- Original British trade ad
- Directed by: Maurice Elvey
- Written by: Victor M. Greene Kenneth Horne Reginald Long
- Based on: novel The Midnight Mail by Henry Holt
- Produced by: Victor M. Greene
- Starring: Diana Churchill Derrick De Marney Jean Gillie Cecil Parker
- Cinematography: Ernest Palmer
- Production company: Victor M. Greene Productions (as Admiral Films)
- Distributed by: General Film Distributors (UK)
- Release date: 15 April 1940 (UK);
- Running time: 81 minutes
- Country: United Kingdom
- Language: English

= The Spider (1940 film) =

The Spider is a 1940 British black-and-white crime film directed by Maurice Elvey and starring Derrick De Marney and Diana Churchill. It was written by Victor M. Greene, Kenneth Horne and Reginald Long based on the 1931 novel The Midnight Mail by Henry Holt, and produced by Admiral Films.

==Synopsis==
A talent agent whose corrupt actions are uncovered by his business partner murders him. A young woman witnesses the murder. The talent agent attacks her, she is traumatised and loses her memory. After she is released from hospital, the talent agent resumes his chase, but a detective and his wife intervene.

==Cast==
- Derrick De Marney as Gilbert Silver
- Diana Churchill as Sally Silver
- Jean Gillie as Clare Marley
- Cecil Parker as Lawrence Bruce
- Frank Cellier as Julian Ismay
- Allan Jeayes as George Hackett
- Edward Lexy as Inspector Horridge
- Jack Melford as Duke
- Jack Lambert as Smith
- Anthony Holles as Bath's manager
- Moira Lynd as nurse

==Reception==
The Monthly Film Bulletin wrote: "The ingredients of this plot are familiar but well mixed. There is no lack of incident, and thrills abound. The element of suspense is absent since the audience knows the identity of the criminal, but this does not greatly matter. There is the familiar bickering and back-chat between Silver and his devoted but over-zealous wife, and Diana Churchill and Derrick de Marney make an effective pair. The latter looks rather too boyish for an experienced detective, but both give good performances. Cecil Parker is a sinister and unmistakable villain, and the team work of the supporting players is excellent."

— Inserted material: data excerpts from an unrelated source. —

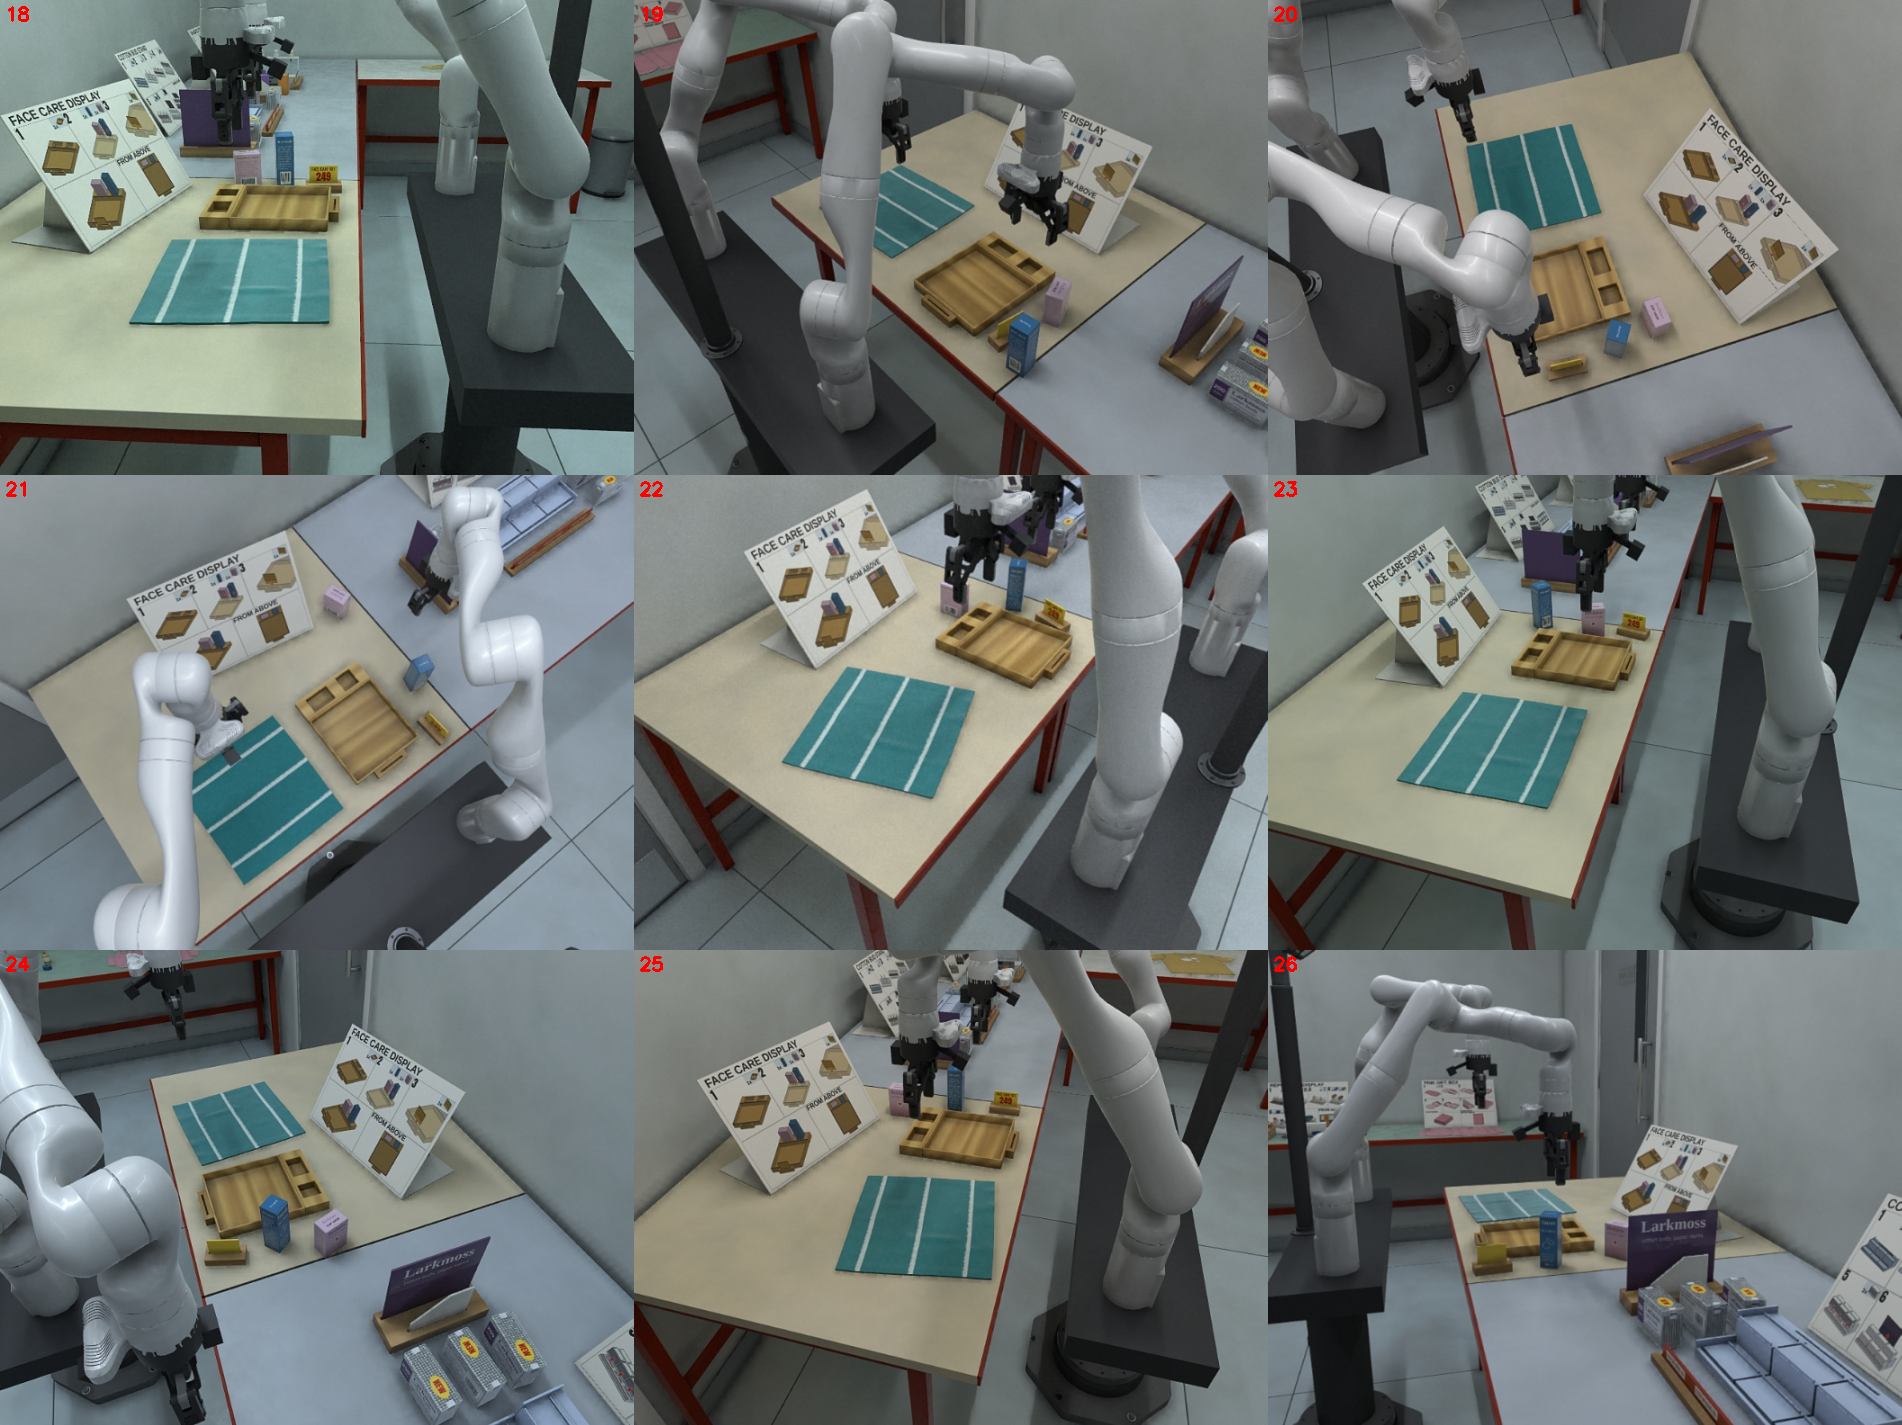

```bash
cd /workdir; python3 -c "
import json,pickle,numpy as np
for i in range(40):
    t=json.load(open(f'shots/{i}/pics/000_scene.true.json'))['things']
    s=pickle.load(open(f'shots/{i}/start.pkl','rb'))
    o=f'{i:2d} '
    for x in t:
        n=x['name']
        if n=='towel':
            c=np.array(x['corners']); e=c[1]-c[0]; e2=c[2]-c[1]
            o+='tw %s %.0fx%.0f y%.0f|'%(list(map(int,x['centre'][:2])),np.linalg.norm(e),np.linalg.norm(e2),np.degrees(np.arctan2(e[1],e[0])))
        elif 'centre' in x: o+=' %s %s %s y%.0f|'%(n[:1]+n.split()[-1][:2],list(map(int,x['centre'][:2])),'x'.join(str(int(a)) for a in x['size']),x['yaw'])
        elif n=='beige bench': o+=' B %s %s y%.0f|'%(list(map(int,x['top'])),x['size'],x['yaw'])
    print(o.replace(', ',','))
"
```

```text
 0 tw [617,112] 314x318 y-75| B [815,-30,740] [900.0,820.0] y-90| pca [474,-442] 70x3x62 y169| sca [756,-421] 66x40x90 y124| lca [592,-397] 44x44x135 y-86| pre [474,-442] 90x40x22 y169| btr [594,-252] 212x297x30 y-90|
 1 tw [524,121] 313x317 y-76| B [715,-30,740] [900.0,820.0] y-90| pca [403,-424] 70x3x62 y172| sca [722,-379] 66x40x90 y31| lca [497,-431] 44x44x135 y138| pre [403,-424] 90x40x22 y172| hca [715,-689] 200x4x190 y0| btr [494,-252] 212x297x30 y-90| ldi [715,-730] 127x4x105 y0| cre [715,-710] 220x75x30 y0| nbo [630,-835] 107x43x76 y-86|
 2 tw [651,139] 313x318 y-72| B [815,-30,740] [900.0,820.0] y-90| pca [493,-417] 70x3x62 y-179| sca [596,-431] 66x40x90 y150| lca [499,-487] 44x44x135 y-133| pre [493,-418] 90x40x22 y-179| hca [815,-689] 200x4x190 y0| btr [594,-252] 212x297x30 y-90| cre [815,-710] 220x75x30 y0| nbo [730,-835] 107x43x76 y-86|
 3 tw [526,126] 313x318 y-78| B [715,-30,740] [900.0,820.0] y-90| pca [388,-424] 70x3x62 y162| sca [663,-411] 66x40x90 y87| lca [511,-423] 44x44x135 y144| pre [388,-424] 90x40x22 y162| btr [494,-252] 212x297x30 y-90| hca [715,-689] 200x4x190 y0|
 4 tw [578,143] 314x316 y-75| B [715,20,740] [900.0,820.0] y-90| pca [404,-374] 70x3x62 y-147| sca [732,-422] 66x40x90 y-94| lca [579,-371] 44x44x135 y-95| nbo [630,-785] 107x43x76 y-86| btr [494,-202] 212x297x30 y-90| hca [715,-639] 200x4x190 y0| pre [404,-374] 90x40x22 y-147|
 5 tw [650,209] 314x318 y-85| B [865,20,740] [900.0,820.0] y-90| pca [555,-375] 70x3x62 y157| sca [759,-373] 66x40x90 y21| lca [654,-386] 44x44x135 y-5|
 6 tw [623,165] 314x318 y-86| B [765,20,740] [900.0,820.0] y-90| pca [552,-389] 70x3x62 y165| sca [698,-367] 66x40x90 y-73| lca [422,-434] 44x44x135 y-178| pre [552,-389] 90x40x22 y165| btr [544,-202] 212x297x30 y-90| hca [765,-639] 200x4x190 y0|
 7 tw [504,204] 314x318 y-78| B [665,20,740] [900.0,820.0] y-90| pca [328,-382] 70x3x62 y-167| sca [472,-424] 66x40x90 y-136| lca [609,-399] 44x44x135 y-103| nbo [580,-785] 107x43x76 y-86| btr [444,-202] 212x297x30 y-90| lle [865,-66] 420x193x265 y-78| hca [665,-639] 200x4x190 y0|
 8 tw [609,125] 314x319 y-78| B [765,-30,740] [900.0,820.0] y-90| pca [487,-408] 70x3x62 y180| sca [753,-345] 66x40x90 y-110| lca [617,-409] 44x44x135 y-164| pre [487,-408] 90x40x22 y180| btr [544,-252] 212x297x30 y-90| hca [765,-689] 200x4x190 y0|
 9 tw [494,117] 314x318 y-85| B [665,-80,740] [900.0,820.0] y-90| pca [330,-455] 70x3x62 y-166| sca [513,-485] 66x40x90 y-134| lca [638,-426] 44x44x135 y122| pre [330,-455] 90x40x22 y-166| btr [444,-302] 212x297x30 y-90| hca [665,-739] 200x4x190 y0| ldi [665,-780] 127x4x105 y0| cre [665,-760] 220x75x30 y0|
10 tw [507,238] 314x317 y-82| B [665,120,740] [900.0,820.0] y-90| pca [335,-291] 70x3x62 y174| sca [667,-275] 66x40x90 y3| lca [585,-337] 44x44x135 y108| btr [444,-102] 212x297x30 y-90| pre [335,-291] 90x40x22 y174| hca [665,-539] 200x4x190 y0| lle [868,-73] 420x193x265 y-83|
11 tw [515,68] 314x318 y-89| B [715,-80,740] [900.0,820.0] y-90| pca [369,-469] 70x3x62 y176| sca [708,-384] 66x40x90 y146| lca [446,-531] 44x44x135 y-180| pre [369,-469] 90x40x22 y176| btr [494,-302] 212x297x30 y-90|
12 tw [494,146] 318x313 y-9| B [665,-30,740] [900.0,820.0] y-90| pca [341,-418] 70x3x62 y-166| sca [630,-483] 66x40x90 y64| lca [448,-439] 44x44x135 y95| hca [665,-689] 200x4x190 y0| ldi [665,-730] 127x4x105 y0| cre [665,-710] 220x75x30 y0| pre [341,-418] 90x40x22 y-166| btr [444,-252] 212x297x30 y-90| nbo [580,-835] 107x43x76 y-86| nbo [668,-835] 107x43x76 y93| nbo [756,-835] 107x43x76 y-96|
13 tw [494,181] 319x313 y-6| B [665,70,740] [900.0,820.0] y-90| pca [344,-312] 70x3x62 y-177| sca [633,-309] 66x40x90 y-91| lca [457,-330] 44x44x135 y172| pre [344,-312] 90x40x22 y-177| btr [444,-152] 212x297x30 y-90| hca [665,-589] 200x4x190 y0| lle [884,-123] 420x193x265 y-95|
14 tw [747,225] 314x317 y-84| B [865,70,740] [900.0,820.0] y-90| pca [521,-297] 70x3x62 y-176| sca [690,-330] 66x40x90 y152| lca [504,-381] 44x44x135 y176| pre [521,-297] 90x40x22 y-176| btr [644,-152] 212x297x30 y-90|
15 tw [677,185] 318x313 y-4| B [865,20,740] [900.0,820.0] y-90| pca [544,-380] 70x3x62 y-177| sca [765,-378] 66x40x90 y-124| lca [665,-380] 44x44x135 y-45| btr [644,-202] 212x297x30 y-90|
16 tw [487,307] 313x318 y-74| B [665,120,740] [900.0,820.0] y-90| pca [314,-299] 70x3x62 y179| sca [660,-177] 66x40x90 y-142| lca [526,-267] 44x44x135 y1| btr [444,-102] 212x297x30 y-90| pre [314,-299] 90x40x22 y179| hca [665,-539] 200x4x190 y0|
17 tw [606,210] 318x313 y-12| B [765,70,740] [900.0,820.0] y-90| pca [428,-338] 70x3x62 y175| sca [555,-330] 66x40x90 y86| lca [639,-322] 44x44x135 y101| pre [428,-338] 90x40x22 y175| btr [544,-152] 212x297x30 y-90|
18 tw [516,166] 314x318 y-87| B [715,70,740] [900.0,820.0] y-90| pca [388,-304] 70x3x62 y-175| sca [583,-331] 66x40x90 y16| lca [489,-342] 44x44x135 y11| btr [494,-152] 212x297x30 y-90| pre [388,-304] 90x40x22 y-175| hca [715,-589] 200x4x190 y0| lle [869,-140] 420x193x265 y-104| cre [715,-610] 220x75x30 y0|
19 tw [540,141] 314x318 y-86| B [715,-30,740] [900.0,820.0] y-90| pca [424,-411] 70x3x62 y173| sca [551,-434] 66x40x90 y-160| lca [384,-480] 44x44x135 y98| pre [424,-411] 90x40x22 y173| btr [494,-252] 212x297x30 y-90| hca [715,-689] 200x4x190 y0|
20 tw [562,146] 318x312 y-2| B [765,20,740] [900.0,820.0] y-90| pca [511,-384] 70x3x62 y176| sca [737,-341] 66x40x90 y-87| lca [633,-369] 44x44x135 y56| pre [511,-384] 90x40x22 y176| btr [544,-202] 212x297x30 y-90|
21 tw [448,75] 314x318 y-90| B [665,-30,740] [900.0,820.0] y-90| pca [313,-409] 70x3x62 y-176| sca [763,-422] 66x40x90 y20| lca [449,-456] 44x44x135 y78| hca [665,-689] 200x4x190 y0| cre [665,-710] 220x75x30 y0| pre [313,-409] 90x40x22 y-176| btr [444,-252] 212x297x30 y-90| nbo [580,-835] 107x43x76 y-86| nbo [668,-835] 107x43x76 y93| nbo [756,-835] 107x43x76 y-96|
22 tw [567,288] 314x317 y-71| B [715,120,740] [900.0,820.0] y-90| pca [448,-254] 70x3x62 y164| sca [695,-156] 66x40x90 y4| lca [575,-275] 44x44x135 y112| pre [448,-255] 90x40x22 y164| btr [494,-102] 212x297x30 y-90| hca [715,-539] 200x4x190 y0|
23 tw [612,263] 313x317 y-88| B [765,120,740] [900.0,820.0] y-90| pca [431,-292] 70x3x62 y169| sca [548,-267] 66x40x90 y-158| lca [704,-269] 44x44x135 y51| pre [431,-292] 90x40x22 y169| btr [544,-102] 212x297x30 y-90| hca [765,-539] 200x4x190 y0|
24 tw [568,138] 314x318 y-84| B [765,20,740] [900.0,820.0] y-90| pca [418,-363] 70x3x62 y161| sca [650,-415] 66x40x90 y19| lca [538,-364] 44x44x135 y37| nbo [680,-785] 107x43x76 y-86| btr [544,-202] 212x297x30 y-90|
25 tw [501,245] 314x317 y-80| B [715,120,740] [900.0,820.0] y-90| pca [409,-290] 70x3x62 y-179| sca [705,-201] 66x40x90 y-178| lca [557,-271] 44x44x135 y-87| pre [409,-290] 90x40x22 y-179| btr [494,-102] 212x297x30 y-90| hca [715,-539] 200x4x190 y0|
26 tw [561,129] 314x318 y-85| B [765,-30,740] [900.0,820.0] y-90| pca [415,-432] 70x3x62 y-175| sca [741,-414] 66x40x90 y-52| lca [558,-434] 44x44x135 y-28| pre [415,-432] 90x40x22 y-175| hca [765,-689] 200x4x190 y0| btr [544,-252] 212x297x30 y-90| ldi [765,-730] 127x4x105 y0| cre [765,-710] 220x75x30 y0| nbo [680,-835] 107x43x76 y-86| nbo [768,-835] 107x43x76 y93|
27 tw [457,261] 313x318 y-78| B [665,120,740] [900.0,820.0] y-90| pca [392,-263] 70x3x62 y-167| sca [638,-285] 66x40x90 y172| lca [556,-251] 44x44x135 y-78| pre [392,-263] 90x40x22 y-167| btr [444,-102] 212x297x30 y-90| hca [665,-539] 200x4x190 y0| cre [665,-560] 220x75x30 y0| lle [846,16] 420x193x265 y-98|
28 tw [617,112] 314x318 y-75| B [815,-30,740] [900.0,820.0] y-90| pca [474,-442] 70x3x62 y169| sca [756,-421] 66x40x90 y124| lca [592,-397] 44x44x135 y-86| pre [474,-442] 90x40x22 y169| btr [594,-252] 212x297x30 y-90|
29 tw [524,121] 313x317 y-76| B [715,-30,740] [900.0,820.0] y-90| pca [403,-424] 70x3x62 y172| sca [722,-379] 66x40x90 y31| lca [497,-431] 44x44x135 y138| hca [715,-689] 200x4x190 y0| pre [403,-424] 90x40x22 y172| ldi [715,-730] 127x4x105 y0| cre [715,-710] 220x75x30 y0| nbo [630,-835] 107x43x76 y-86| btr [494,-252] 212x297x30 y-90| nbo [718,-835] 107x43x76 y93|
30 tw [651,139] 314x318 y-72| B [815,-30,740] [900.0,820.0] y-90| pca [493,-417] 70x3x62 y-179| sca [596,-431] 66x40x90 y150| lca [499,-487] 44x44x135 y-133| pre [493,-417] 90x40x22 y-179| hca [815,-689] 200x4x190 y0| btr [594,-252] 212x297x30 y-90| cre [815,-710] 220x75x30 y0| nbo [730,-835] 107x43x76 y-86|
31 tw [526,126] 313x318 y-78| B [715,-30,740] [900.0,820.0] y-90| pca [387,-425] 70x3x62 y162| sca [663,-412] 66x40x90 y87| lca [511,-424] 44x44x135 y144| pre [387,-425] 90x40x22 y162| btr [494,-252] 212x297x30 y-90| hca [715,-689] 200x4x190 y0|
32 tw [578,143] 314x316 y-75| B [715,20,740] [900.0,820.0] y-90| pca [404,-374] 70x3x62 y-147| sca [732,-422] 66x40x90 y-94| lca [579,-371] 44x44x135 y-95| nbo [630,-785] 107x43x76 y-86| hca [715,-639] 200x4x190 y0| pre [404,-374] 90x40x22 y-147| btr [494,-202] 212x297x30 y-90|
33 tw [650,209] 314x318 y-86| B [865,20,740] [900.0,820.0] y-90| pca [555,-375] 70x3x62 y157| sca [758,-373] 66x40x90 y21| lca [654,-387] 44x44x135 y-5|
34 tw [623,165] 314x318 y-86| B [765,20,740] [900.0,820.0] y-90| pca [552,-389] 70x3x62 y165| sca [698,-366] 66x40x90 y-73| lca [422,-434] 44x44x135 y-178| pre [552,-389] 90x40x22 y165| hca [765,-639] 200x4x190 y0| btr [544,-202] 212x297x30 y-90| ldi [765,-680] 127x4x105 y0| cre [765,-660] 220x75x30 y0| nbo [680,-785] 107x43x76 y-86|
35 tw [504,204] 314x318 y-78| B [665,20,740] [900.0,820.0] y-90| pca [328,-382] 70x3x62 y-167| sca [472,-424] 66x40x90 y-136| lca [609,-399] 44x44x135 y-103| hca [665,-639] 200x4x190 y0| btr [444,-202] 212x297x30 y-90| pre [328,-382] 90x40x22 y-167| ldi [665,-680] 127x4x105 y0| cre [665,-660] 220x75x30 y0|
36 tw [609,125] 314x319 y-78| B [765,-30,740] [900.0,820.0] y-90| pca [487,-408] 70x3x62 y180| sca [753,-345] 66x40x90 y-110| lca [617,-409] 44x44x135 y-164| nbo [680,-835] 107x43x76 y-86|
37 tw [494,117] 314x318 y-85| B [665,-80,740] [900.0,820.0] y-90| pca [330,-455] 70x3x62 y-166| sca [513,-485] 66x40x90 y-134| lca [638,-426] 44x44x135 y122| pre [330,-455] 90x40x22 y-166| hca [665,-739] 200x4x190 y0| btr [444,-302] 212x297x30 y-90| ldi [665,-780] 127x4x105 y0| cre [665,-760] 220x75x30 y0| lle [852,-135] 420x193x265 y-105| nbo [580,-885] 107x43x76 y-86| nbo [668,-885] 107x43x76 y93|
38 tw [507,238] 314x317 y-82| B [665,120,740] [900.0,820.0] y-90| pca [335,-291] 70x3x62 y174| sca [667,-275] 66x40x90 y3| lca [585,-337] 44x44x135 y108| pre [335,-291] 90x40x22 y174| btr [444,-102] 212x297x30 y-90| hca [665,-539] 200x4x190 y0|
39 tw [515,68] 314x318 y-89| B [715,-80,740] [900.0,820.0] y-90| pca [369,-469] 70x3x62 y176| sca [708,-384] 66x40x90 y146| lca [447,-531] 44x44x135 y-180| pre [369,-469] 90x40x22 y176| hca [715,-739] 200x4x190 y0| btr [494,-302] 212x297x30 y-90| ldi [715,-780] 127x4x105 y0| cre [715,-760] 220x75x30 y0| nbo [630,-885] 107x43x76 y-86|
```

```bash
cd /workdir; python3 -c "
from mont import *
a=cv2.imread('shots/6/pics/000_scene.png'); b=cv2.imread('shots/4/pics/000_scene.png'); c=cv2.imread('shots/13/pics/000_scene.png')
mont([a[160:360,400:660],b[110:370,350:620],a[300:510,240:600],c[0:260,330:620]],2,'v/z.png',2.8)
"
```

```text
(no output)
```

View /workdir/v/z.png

Kine Weekly wrote: "In this comedy melodrama the audience is permitted to accompany the villain on his murder rampage and, at the same time, hunt with the police. The story arrangement does not encourage suspense, but the many spectacular thrills, and these include the murder of Ismay, the second attempt on Claire Marley's life, and Bruce's timely fall from a train, as well as the snappy marital comedy, represented by the cross-talk between Silver and 'Sally, more than make good the loss. Although the entertainment does not end a moment too soon, it has all the masses demand and more. The staging is first-class in every particular."

Variety wrote: "Stereotyped murder yarn. ... Picture carries a roster of names w.k. [well-known] in English legit, yet some of these players are rarely natural. Against their stagey style of playing, Diana Churchill's class handling of her role shows well her film experience, and lack of it in featured associates. Jean Gillie impresses as a likely camera face but has little opnortunity to show her ability. Production is excellent and costly. Camera is standard, sound poor."